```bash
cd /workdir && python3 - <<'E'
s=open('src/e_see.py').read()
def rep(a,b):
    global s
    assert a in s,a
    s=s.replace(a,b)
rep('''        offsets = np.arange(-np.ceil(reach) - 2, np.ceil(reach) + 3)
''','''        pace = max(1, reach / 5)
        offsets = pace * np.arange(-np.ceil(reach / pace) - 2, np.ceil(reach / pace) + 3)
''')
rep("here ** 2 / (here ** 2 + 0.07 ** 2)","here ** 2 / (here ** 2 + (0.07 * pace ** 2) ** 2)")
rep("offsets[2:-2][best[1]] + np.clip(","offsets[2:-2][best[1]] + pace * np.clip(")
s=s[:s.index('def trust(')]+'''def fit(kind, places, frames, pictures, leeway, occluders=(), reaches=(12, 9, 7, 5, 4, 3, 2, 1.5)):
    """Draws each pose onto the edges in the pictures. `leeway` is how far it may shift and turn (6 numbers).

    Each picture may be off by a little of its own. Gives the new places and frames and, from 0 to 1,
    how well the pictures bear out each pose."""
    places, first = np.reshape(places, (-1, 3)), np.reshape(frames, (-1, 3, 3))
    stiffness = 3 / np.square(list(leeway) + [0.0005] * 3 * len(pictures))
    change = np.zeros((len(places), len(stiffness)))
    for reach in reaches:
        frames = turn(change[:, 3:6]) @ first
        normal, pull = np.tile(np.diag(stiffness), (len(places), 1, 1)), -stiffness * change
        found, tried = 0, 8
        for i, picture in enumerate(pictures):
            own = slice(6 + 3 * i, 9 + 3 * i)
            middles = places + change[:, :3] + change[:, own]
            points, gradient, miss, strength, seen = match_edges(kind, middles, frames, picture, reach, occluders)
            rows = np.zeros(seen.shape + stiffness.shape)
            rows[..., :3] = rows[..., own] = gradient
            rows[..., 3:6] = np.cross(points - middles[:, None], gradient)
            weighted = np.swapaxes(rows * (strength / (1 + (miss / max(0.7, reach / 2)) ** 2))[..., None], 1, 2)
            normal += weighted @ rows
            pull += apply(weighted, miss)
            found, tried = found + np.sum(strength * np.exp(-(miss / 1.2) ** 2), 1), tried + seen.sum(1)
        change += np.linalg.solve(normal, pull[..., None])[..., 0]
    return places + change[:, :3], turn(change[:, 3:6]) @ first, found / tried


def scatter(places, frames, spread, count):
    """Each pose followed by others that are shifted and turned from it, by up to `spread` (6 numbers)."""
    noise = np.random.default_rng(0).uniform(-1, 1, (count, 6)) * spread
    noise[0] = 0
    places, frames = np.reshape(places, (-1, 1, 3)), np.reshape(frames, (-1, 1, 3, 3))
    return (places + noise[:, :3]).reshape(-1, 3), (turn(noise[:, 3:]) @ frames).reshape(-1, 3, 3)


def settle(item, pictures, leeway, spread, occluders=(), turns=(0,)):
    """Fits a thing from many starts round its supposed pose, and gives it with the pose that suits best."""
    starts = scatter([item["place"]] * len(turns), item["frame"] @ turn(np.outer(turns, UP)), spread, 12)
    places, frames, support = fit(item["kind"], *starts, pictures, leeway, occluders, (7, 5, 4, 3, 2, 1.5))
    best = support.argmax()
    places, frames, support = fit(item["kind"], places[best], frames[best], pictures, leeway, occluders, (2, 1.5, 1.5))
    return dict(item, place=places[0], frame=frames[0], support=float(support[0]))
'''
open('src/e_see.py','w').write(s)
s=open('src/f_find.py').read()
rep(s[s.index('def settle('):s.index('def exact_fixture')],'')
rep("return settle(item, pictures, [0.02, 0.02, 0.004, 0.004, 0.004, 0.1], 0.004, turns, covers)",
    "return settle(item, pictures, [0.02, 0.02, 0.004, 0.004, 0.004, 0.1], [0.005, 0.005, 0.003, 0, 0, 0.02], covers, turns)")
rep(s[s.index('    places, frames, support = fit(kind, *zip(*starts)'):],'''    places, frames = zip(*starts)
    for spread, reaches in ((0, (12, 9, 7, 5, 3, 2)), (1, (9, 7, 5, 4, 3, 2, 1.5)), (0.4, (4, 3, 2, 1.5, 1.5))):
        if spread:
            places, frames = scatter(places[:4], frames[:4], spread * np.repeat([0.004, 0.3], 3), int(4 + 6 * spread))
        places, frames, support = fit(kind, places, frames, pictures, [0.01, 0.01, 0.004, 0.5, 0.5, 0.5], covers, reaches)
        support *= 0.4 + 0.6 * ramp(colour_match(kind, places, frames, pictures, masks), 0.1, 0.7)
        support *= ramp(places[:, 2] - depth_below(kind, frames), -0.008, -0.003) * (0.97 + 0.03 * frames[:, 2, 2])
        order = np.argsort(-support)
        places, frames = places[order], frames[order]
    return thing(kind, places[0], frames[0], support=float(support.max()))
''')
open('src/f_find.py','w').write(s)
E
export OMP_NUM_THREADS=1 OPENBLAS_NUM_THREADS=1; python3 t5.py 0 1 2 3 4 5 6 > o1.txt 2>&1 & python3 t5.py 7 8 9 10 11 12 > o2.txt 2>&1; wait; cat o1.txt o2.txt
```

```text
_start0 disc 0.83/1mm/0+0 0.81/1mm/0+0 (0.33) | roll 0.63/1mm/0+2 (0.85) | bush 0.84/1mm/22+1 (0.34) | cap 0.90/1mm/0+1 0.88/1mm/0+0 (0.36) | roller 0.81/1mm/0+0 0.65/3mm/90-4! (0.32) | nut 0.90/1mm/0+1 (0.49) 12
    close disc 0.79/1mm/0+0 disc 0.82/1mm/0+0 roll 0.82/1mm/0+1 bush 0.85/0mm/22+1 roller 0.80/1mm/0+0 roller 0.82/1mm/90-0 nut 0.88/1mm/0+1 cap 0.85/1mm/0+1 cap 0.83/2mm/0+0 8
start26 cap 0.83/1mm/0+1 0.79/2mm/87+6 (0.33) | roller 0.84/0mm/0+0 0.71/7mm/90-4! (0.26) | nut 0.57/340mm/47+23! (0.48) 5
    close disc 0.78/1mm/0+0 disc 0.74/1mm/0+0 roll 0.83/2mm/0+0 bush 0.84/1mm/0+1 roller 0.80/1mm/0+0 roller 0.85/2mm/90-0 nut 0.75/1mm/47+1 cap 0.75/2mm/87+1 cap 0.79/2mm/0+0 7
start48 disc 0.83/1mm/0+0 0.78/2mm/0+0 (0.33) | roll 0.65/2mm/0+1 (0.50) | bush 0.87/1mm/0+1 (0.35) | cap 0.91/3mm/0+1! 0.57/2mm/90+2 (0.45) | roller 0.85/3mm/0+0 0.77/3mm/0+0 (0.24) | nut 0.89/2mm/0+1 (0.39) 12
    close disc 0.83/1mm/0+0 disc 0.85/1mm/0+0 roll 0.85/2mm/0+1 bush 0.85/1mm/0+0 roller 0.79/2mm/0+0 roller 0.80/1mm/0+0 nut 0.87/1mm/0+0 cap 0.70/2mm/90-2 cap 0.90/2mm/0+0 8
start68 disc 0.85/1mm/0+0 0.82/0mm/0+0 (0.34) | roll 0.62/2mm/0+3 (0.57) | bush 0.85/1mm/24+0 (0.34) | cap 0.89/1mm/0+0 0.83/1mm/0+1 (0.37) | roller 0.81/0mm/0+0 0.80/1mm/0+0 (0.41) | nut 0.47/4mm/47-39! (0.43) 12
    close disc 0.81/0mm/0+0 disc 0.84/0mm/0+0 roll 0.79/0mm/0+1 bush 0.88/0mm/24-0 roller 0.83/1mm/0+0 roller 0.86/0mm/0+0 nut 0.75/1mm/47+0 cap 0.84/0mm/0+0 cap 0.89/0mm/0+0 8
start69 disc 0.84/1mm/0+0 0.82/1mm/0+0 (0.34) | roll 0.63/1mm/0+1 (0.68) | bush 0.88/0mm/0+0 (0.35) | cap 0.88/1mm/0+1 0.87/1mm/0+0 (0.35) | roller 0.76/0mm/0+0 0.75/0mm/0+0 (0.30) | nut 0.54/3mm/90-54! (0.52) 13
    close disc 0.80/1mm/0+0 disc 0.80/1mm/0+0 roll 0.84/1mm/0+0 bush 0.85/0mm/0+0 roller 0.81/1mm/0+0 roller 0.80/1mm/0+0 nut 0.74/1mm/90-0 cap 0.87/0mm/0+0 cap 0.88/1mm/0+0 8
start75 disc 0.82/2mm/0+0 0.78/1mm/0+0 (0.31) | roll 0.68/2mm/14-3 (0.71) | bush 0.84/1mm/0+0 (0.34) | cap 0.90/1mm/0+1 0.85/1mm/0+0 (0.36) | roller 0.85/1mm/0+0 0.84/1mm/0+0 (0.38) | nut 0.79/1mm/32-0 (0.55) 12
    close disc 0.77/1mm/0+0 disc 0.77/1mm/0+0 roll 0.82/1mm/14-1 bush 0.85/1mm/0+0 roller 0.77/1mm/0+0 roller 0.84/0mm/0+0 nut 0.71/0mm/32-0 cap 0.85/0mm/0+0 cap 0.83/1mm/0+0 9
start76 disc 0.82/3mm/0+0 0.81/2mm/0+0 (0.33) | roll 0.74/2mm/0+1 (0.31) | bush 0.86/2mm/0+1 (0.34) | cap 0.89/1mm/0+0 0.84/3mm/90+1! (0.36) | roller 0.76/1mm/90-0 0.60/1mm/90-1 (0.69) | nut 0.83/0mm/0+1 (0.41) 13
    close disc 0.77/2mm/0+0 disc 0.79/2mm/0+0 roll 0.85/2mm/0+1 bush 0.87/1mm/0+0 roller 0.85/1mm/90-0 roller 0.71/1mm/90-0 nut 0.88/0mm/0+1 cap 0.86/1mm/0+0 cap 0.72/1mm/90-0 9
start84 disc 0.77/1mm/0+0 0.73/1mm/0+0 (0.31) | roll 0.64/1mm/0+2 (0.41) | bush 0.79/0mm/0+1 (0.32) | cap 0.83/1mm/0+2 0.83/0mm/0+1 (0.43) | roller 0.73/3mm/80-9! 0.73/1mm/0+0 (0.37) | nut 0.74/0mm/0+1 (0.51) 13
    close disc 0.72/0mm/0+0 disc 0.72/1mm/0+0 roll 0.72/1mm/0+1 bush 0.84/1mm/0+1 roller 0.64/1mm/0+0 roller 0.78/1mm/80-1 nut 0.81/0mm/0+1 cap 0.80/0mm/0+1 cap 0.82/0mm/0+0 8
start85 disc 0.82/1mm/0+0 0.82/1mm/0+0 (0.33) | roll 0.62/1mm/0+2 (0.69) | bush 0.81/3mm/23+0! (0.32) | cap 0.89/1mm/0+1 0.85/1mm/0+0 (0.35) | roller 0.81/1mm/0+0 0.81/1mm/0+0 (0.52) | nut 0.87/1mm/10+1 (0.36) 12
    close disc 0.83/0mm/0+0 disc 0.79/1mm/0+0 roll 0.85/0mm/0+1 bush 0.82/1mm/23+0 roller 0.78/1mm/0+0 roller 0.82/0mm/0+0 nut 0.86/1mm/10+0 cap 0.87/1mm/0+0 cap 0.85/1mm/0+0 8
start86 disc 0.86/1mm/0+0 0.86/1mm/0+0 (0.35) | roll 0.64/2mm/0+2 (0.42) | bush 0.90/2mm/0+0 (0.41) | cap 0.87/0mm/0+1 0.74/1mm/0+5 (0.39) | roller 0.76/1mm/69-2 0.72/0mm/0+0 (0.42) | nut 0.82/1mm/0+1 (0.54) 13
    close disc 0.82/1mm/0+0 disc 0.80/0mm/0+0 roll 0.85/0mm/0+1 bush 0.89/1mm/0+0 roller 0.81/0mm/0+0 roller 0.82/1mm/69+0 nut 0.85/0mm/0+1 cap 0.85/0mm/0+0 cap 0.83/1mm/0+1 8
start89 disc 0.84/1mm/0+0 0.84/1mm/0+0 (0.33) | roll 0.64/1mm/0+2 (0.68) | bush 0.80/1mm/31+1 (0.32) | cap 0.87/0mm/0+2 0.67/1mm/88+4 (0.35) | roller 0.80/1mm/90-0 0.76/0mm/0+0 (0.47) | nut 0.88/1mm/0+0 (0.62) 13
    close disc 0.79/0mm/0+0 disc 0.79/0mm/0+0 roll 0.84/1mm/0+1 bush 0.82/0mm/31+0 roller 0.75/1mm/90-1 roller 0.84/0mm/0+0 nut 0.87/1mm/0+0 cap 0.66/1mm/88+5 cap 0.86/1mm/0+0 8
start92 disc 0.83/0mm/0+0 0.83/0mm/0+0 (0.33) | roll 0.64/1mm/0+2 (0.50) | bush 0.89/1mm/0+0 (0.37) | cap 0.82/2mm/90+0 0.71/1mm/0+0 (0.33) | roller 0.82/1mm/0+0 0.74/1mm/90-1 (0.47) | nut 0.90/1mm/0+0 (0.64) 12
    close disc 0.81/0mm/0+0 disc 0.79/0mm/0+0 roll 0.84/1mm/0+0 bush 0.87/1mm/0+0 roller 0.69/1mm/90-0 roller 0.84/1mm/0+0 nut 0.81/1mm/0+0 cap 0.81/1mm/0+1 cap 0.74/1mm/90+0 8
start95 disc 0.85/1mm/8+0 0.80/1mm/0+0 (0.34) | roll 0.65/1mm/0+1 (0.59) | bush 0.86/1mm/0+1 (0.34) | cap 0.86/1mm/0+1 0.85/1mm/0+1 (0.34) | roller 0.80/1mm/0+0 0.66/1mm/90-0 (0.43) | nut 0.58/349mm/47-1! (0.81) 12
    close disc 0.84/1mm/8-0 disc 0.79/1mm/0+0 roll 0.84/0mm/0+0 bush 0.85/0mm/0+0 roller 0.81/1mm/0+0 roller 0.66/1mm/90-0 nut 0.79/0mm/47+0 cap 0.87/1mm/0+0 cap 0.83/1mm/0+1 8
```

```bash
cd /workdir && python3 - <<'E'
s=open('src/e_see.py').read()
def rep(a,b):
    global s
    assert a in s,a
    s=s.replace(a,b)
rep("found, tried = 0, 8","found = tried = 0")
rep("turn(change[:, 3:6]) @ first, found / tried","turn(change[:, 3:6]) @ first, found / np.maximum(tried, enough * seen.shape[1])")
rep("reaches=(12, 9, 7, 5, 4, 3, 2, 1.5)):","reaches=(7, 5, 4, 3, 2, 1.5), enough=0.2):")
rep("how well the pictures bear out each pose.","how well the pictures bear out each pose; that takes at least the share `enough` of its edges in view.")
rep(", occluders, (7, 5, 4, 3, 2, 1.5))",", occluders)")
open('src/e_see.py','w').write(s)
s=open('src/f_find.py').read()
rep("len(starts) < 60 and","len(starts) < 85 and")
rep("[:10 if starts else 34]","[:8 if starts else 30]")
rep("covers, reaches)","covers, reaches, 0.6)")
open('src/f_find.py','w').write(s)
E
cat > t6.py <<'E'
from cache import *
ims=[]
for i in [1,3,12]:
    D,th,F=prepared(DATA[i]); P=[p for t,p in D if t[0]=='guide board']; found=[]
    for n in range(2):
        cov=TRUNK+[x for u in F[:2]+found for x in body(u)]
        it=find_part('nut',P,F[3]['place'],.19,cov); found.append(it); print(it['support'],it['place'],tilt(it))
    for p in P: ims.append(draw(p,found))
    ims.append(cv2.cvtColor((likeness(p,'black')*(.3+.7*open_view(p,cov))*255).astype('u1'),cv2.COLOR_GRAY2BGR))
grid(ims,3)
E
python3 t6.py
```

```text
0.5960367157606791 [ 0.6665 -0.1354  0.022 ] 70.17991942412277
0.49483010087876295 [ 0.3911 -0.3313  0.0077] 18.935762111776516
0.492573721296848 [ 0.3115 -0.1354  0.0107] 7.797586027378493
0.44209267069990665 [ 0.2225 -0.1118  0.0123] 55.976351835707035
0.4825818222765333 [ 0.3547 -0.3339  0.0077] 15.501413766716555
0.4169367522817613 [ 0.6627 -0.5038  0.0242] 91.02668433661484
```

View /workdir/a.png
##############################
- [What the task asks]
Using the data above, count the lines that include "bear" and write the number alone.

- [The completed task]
2